Just “possible” is not enough

The same functionality was actually already technically possible in Ruby. According to the Rack spec, Rack app objects must return a tuple:

[status_code, headers, body]

Here, body must respond to the each method. You can implement live streaming by yourself, with raw Rack, by returning a body object that yields partial responses in its each method.

class StreamingBody
  def each
    work = WorkModel.new
    while !work.done?
      work.do_some_calculations
      yield "Progress: #{work.progress}%\n"
    end
  end
end

Notice that the syntax is nearly identical to the Rails controller example code. With this, it is possible to implement anything.

However streaming in Ruby has never caught a lot of traction compared to systems such as Node.js. The latter is much more popular for these kind of use cases. I believe this inequality in populairty is caused by a few things:

  1. Awareness. Not everybody knew this was possible in Ruby. Indeed, it is not widely documented.
  2. Ease and support. Some realize this is possible, but chose not to use Ruby because many frameworks do not provide easy support for streaming. It was possible to stream responses in pre-4.0 Rails but the framework code generally does not take streaming into account, so if you try to do anything fancy you run the risk of breaking things.

With Live Streaming, streaming is now easy to use as well as officially supported.

Can Rails compete with Node.js?

Node.js is gaining more and more momentum nowadays. As I see it there are several reasons for this:

  1. Love for JavaScript. Some developers prefer JavaScript over Ruby, for whatever reasons. Some like the idea of using the same language for both frontend and backend (although whether code can be easily shared between frontend and backend remains a controversial topic among developers). Others like the V8 engine for its speed. Indeed, V8 is a very well-optimized engine, much more so than Ruby 1.9’s YARV engine.
  2. Excellent support for high I/O concurrency use cases. Node.js is an evented I/O system, and evented systems can handle a massive amount of concurrent connections. All libraries in the Node.js ecosystem are designed for evented use cases, because there’s no other choice. In other languages you have to specifically look for evented libraries, so the signal-to-noise ratio is much lower.
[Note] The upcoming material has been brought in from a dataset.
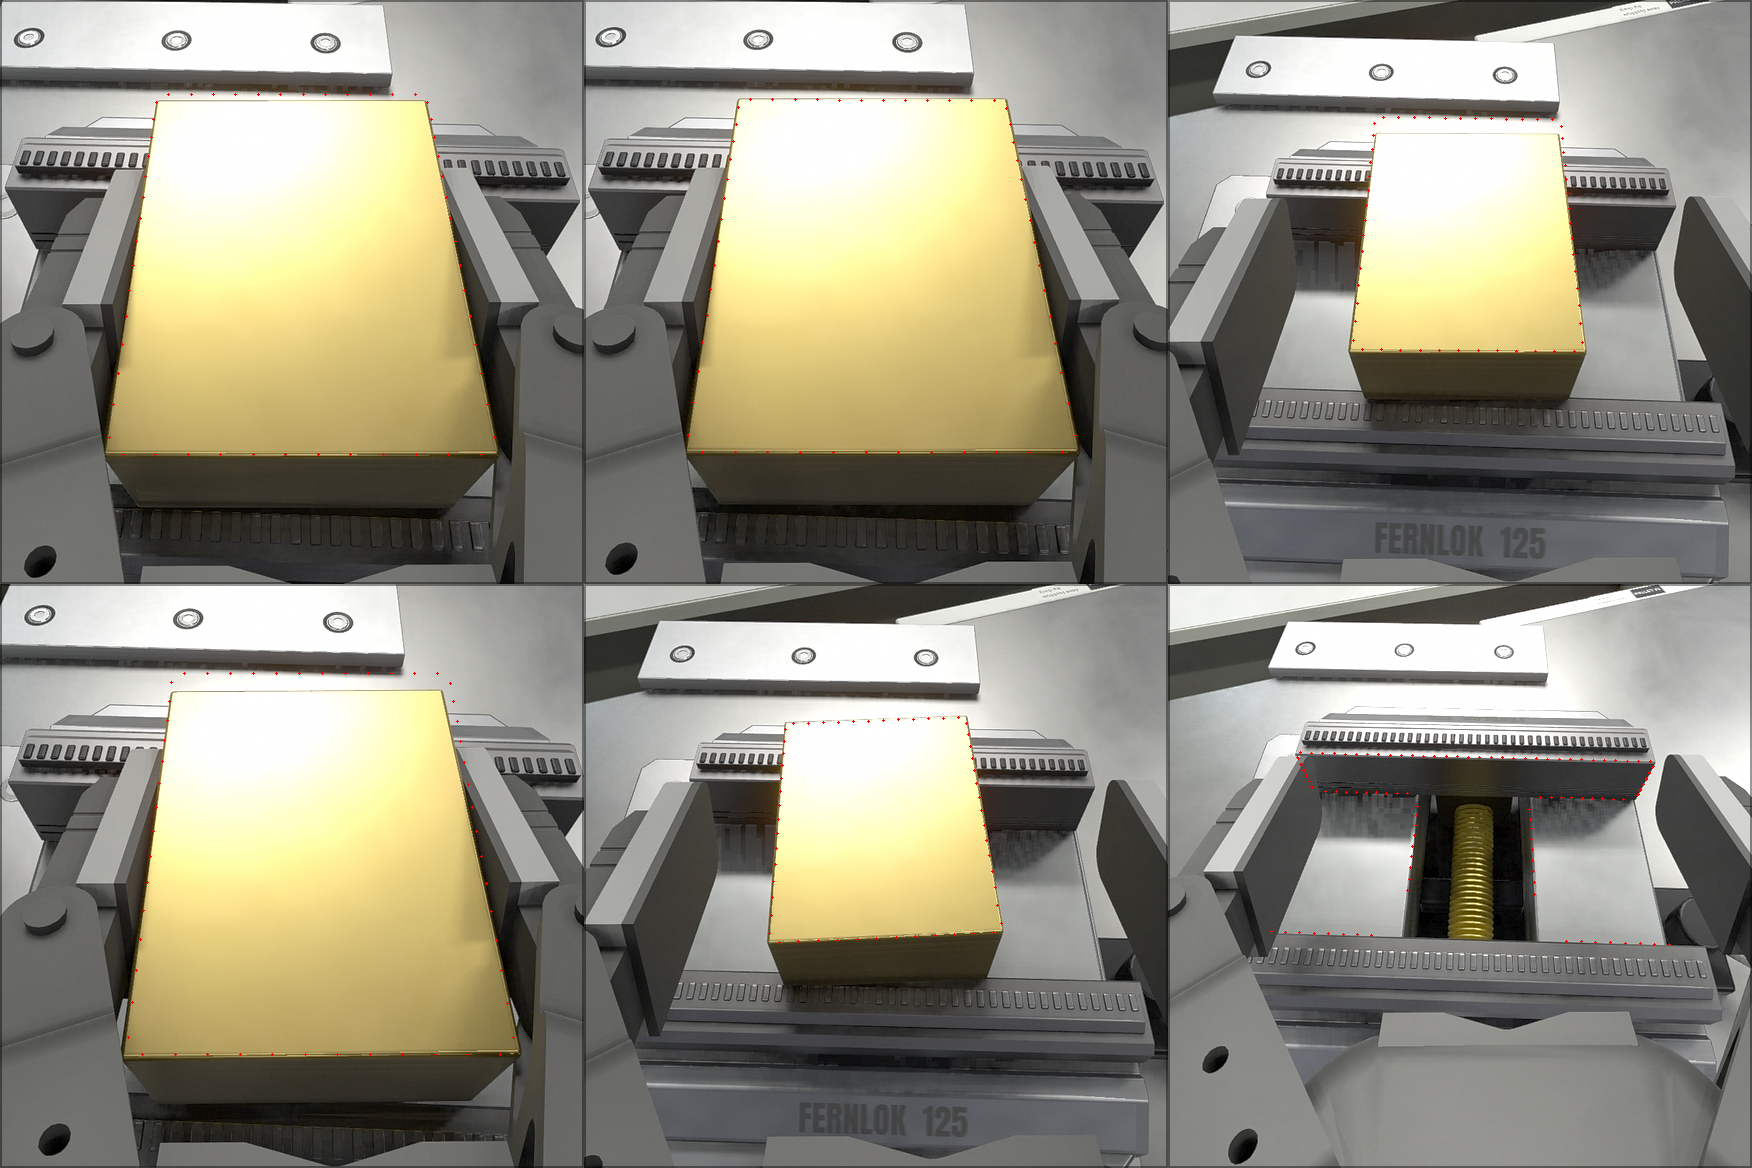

I have to be careful here: the phrases “high I/O concurrency” and “massive ammount of concurrent connections” deserve more explanation because it’s easy to confuse them with “uber fast” or “massively scalable”. That is not what I meant. What I meant is, a single Node.js process is capable of handling a lot of client sockets, assuming that any work you perform does not saturate memory, CPU or bandwidth. In contrast, Ruby systems traditionally could only handle 1 concurrent request per process, even you don’t do much work inside a request. We call this a multi-process I/O model because the amount of concurrent users (I/O) the system can handle scales only with the number of processes.

In traditional web apps that send back full responses, this is not a problem because the web server queues all requests, the processes respond as quickly as possible (usually saturating the CPU) and the web server buffers all responses and relieves the processes immediately. In streaming use cases, you have long-running requests so the aforementioned mechanism of letting the web server buffer responses is simply not going to work. You need more I/O concurrency: either you must have more processes, or processes must be able to handle more than 1 request simultaneously. Node.js processes can effectively handle an unlimited number of requests simultaneously, when not considering any constraints posed by CPU, memory or bandwidth.

Node.js is more than HTTP. It allows arbitrary networking with TCP and UDP. Rails is pretty much only for HTTP and even support for WebSockets is dubious, even in raw Rack. It cannot (and I believe, should not) compete with Node.js on everything, but still… Now suddenly, Rails can compete with Node.js for a large number of use cases.

Two sides of the coin

Reality is actually a bit more complicated than this. Although Rails can handle streaming responses now, not all Ruby application servers can. Ilya Grigorik described this problem in his article Rails Performance Needs an Overhaul and criticized Phusion Passenger, Mongrel and Unicorn for being purely multi-process, and thus not able to support high concurrency I/O use cases. (Side note: I believe the article’s title was poorly chosen; it criticizes I/O concurrency support, not performance.)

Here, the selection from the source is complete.